The most notable transfers to the left took place to the detriment of the PCF, which this time decided to present its own candidate and not to support Jean-Luc Mélenchon. A fraction of its members nevertheless renewed their preference for the founder of La France insoumise. Fabien Roussel, who will have succeeded in this campaign to restore visibility to his party, has on the other hand received the support of small formations: the Republican and Citizen Movement (MRC, ex-chevènementiste) and the Republican and Socialist Left (ex-PS ). Same thing for Yannick Jadot, with Génération Écologie and Génération-s by Benoît Hamon (PS presidential candidate in 2017).

3. On the far right, the end of the Lepenist monopoly

Éric Zemmour’s candidacy has changed the situation for the far right, by removing Lepenism’s electoral monopoly. This is the novelty of 2022. The presence of the former polemicist revives a recurring debate between two visions. The first claims to be “neither right nor left”, aiming to embody an alternative to one or the other.
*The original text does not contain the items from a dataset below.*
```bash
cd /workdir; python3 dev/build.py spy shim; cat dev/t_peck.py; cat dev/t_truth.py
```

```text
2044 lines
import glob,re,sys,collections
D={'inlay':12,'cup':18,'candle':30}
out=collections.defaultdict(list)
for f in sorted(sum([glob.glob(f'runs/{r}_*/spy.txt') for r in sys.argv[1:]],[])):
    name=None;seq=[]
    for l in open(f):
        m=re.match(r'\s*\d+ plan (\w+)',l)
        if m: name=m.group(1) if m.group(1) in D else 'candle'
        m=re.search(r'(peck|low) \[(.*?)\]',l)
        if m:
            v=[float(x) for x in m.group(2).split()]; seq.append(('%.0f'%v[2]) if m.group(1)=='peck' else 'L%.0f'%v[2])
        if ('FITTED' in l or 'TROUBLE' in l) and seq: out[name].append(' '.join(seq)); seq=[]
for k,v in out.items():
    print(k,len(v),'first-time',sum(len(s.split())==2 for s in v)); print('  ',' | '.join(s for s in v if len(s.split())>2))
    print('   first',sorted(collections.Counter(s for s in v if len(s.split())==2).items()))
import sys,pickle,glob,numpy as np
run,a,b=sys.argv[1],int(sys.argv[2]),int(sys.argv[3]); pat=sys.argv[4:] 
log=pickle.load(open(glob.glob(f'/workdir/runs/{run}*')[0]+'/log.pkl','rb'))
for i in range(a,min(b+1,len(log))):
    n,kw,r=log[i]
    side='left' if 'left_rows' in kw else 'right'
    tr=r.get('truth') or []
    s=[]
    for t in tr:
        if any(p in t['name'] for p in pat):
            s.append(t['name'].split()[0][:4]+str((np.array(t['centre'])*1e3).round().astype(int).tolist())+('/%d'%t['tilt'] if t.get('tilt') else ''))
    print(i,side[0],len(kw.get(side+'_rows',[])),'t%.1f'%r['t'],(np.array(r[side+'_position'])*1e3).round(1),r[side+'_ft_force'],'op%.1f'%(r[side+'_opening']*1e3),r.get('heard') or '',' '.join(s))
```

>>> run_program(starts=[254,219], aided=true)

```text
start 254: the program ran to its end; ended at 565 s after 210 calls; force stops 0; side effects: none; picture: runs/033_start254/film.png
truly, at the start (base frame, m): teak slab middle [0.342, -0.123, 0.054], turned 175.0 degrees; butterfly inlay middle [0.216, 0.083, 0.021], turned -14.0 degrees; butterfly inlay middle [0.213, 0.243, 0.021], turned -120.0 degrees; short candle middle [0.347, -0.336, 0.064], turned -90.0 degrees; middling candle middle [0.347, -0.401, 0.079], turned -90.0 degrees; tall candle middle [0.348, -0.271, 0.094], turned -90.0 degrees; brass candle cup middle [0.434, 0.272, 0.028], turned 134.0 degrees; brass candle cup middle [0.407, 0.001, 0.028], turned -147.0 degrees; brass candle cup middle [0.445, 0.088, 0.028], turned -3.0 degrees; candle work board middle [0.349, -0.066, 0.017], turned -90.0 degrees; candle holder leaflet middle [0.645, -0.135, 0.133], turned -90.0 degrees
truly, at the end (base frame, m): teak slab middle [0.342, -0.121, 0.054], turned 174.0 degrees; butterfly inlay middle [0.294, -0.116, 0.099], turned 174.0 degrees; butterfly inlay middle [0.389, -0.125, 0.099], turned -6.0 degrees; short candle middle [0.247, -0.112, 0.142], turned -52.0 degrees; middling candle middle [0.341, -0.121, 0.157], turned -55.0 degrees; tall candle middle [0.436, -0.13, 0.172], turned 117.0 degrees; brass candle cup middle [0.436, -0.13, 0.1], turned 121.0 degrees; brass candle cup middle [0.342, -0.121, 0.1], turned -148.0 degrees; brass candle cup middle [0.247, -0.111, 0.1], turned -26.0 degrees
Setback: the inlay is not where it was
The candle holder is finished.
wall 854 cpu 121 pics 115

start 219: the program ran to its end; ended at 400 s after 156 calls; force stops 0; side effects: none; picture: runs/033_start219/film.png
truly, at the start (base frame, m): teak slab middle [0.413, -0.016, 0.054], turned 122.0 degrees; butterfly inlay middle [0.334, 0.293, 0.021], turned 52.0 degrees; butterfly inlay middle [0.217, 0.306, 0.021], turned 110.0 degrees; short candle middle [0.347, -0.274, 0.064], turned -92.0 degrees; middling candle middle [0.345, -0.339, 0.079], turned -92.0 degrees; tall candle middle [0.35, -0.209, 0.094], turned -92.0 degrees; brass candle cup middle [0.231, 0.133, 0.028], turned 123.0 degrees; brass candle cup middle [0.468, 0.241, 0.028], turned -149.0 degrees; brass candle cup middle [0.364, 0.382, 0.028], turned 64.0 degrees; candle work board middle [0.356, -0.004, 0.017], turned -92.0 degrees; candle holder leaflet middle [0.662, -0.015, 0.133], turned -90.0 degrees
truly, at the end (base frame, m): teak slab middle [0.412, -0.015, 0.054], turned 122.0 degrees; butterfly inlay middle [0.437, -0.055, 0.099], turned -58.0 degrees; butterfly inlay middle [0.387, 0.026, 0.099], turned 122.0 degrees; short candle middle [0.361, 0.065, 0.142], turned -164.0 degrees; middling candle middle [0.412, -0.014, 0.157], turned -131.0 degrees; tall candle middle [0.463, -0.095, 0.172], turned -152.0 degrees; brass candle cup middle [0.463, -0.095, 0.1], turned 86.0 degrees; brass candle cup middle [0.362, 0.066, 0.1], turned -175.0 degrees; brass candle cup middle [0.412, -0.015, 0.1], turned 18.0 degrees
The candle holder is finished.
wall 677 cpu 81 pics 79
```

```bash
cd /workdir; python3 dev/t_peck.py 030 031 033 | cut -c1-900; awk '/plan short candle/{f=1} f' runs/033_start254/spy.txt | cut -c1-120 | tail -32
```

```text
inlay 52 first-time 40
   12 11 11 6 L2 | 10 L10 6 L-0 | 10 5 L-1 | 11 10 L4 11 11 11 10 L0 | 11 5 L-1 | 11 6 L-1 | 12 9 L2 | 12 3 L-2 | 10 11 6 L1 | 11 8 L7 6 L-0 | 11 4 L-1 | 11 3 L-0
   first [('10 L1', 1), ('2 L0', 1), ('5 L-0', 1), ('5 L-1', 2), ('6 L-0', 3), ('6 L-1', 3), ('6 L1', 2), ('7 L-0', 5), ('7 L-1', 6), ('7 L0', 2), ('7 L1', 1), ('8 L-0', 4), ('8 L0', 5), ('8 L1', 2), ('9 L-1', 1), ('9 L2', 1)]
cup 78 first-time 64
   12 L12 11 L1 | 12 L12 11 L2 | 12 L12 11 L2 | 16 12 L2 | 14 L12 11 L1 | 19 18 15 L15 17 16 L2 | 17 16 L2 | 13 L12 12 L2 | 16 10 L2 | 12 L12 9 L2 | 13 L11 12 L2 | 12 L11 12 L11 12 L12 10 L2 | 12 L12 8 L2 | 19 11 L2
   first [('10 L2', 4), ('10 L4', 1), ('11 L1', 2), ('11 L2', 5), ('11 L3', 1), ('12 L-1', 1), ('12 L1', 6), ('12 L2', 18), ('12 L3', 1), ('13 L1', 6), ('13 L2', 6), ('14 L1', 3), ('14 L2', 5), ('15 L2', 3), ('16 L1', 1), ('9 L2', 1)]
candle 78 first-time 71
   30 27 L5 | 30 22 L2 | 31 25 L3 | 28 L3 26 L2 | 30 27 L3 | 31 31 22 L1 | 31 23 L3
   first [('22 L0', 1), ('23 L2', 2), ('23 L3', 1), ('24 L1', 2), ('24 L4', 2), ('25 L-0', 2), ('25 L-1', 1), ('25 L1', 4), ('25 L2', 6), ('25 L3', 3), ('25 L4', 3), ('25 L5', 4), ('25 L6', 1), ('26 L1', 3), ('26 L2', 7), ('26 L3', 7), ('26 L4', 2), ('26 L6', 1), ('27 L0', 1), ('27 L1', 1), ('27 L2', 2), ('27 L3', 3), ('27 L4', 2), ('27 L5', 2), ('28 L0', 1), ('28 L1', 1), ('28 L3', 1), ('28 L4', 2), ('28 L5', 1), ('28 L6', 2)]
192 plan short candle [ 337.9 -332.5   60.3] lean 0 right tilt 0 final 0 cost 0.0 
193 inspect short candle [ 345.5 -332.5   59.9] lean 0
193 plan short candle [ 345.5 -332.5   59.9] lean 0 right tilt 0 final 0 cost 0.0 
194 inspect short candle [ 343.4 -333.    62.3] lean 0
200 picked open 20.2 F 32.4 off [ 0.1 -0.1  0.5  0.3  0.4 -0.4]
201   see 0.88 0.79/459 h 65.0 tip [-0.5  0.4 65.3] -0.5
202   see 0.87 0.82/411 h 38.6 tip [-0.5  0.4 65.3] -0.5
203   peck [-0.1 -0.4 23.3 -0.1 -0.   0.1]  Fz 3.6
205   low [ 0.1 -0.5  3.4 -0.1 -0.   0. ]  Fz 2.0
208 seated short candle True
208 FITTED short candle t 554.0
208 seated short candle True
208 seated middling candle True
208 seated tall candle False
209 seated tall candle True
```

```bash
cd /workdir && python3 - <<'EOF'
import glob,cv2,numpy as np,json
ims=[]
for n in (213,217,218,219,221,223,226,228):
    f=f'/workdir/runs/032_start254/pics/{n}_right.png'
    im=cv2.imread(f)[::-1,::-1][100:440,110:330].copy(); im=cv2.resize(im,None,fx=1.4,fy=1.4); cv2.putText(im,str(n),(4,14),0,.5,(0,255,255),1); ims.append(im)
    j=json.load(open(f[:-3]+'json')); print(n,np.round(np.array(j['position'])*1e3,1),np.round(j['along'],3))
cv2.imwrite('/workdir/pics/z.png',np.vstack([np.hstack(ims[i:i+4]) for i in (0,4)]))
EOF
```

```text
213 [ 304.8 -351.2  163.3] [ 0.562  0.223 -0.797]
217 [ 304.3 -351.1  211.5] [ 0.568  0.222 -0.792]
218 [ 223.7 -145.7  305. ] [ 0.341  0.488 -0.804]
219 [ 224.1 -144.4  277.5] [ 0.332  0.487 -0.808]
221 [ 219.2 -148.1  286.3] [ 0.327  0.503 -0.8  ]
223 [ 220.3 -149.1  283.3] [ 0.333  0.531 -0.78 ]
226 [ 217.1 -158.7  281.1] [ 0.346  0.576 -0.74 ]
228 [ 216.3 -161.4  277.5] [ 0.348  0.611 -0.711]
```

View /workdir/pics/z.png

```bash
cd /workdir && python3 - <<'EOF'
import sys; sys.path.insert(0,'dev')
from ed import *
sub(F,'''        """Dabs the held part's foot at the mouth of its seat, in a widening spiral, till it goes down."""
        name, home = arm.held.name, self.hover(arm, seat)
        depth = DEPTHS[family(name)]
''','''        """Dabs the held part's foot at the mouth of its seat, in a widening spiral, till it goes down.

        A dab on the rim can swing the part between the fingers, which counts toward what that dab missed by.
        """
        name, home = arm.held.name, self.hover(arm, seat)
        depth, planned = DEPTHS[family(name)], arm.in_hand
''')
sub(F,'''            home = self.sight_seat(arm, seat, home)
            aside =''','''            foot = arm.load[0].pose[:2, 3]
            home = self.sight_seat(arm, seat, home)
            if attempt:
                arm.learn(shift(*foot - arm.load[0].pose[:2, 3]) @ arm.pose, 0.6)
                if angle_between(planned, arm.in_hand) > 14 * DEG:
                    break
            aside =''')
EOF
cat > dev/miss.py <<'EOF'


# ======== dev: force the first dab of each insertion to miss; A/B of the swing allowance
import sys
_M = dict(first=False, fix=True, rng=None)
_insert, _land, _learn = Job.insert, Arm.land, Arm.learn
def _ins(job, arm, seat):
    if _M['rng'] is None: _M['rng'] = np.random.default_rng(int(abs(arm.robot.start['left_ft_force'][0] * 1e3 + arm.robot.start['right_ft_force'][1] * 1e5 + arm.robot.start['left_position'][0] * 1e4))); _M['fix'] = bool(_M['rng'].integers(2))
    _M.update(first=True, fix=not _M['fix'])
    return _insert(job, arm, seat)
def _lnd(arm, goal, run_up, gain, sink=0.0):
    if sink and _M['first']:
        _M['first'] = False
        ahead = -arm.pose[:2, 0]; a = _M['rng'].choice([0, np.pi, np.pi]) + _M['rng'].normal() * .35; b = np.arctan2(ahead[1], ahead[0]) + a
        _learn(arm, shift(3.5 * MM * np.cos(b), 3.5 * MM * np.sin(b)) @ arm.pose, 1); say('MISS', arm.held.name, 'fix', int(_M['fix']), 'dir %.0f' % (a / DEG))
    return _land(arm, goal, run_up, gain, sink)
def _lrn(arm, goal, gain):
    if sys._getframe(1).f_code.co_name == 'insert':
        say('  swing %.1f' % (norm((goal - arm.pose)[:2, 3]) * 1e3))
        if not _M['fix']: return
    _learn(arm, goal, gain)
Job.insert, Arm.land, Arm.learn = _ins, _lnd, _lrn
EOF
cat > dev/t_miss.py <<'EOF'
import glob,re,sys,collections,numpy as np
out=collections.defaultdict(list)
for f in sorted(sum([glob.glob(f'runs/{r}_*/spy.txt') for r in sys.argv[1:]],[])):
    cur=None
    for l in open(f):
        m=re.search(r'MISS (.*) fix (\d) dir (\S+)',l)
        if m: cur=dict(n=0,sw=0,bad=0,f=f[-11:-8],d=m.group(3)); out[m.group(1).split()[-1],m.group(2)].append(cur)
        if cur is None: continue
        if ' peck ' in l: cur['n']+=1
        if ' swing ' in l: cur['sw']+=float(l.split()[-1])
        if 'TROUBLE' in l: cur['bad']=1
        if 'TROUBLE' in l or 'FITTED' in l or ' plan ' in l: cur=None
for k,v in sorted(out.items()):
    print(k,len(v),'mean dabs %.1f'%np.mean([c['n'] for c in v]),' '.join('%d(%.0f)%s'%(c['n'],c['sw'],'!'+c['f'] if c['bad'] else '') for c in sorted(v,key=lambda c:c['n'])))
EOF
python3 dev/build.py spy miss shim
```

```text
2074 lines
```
It is characterized by a priority given to sovereignty and to the Republic, an external (protectionism) and internal (state interventionism) economic anti-liberalism. The second presents itself, on the contrary, as the “true right” and is characterized by a priority given to identity and to France, a mixture of external illiberalism (to protect) but internal liberalism (to liberate).

The first line is that of Marine Le Pen. The second was yesterday defended in the Lepenist party by Marion Maréchal. It is today, outside, by Éric Zemmour. The latter also benefits from support from conservative networks put off by the lukewarmness of Valérie Pécresse and Marine Le Pen on societal issues. At stake, behind the presidential election: the legislative elections and the personality who will take control of the far right for the next five years.